COLUMBUS, Ohio — Exactly two months after a Norfolk Southern train derailed carrying toxic chemicals in East Palestine, concerns over the potential for long-term health impacts remain a concern for those who live there.
On Monday, Ohio’s U.S. Senators Sherrod Brown and JD Vance – along with Pennsylvania’s two U.S. Senators Bob Casey and John Fetterman – have drafted a letter to the National Institute of Health – and the National Institute of Environmental Health Sciences – to extend its response to the area and provide additional resources and research into the short-term and long-term health effects associated with the disaster.

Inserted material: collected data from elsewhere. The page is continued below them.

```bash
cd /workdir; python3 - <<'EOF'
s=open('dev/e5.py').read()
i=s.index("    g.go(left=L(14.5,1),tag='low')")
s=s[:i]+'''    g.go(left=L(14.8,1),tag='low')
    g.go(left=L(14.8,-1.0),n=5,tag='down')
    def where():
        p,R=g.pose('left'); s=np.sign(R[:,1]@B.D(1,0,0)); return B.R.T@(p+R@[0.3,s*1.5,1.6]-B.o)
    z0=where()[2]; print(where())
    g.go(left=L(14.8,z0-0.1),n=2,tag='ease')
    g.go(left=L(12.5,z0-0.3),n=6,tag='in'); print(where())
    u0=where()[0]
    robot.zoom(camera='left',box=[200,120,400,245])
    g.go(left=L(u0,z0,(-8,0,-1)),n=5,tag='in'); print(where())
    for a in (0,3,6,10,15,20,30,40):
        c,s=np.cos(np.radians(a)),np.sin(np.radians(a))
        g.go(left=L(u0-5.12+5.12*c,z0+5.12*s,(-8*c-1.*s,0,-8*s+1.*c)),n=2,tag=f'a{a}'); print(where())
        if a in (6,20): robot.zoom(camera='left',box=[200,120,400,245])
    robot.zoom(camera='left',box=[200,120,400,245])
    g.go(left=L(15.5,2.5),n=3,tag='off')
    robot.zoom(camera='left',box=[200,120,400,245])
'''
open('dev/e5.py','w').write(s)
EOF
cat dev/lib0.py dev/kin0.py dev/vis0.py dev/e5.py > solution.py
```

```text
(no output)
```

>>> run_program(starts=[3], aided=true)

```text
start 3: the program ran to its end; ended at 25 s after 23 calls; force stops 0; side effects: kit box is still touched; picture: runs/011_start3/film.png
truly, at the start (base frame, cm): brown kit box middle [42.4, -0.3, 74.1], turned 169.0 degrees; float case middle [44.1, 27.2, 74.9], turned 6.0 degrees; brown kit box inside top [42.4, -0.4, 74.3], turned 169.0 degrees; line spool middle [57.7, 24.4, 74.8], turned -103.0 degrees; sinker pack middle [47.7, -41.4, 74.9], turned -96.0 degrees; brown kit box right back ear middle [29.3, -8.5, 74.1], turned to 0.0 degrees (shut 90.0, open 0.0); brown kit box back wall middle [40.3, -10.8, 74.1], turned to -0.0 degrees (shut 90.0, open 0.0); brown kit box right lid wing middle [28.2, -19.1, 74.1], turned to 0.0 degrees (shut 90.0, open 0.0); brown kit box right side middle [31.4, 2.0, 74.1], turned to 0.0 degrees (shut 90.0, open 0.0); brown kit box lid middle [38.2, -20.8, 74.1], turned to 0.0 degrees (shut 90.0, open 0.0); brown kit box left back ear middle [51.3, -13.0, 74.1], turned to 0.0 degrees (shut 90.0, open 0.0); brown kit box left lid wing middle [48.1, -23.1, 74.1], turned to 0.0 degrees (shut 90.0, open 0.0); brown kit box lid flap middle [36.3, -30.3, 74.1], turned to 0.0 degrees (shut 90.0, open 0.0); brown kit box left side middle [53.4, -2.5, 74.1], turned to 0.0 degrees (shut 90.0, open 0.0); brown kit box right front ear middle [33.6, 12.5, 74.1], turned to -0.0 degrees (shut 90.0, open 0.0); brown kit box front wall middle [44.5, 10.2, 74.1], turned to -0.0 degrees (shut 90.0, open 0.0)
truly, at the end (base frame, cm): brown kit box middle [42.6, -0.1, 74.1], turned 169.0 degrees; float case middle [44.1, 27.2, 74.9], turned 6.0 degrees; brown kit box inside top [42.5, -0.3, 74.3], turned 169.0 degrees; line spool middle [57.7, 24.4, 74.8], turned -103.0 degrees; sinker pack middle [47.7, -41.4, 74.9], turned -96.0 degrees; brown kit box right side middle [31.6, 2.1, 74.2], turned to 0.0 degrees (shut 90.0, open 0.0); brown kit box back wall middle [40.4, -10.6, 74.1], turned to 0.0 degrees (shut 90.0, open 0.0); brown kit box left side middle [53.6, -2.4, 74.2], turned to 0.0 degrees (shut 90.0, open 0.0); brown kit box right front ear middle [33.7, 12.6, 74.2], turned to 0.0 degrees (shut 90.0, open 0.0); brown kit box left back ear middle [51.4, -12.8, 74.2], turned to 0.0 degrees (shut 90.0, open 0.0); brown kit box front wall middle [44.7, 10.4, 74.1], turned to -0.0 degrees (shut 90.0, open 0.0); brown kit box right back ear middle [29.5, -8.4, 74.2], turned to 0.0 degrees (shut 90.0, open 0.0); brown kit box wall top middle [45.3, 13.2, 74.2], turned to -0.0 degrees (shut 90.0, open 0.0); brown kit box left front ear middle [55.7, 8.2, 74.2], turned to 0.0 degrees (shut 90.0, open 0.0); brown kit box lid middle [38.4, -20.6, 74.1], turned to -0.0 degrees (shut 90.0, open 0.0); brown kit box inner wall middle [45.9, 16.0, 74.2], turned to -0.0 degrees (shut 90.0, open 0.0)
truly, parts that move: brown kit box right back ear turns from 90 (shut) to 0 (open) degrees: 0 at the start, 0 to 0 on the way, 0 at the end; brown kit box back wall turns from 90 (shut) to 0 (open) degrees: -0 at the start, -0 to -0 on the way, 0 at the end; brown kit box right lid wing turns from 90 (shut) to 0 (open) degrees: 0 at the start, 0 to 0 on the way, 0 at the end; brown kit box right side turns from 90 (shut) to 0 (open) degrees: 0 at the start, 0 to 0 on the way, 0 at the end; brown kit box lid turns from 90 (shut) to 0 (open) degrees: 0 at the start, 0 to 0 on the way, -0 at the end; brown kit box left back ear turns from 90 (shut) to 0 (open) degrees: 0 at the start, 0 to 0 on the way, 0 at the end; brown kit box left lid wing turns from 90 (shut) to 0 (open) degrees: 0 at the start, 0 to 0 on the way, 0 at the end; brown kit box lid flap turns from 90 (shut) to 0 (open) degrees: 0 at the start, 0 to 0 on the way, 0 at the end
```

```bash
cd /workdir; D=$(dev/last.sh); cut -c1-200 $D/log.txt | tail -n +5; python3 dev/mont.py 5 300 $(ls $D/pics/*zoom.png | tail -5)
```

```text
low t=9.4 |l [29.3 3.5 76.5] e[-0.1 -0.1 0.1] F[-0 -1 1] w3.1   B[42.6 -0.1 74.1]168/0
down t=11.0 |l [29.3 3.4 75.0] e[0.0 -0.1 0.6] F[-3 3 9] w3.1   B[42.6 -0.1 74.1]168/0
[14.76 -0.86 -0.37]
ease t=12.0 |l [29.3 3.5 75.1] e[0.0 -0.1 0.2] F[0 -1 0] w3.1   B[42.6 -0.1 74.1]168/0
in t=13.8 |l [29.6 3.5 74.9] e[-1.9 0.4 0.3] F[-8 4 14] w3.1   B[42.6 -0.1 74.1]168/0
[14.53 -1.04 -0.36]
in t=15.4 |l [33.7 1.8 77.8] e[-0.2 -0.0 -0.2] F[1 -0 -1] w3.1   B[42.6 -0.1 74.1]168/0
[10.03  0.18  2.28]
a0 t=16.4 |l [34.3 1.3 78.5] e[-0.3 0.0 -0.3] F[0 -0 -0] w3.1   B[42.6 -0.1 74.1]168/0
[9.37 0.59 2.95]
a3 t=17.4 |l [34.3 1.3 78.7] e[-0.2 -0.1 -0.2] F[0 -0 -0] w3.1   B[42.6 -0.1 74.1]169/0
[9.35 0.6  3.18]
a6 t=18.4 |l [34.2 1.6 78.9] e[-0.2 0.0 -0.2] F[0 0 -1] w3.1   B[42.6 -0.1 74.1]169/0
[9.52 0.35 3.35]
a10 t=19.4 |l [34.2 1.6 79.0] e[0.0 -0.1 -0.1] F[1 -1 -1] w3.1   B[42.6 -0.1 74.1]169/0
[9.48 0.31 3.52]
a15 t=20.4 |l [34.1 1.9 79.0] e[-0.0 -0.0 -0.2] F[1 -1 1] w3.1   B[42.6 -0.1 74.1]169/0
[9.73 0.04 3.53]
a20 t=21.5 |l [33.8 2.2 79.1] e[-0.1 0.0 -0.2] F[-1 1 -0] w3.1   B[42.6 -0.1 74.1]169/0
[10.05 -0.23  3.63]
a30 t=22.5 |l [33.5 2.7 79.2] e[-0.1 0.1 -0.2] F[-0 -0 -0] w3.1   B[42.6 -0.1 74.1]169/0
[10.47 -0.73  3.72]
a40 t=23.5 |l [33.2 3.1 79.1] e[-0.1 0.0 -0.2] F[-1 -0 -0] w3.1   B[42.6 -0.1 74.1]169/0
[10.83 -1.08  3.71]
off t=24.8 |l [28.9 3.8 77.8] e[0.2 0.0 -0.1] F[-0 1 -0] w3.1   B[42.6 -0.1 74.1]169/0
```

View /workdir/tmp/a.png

The Norfolk Southern train derailed in East Palestine on February spilling harmful chemicals like vinyl chloride. And additional controlled burn of chemicals prompted an evacuation.
Residents have since complained about ailments such as headaches, rashes, burning lips and eyes and breathing issues.

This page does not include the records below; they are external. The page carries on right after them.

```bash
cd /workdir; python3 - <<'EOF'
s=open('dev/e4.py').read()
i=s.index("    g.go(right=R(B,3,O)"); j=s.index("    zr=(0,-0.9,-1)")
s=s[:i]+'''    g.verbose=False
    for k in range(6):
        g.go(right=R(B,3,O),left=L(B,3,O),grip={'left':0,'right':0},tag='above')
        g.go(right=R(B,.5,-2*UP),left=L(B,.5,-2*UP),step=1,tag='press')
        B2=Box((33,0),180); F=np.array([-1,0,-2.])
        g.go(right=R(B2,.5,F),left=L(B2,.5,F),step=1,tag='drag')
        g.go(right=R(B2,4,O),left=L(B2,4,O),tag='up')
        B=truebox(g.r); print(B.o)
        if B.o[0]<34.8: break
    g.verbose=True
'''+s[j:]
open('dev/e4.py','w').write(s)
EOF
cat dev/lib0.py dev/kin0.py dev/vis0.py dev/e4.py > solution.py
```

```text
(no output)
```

The senators’ urged the NIH in their letter to help identify or assess:
- Scientific methodologies to best assess the short- and long-term health impacts of this man-made disaster;
- Best practices for assessing human exposures and the associated health risks that can be applied to this crisis, possibly including geospatial analysis of the contaminated waterways and the plume, as well as an enumeration and census of the affected population;
- Co-creation of a research strategy with community partners to ensure robust community involvement in addressing their concerns;
- How to ensure residents can be provided with a return of results and a right to release bio-specimens to testing laboratories for the purposes of, e.g., litigation;
- Partner with other federal, state, and local entities at all stages.
Government officials and the rail company, Norfolk Southern, have continued to point to tests that show the air and water are safe.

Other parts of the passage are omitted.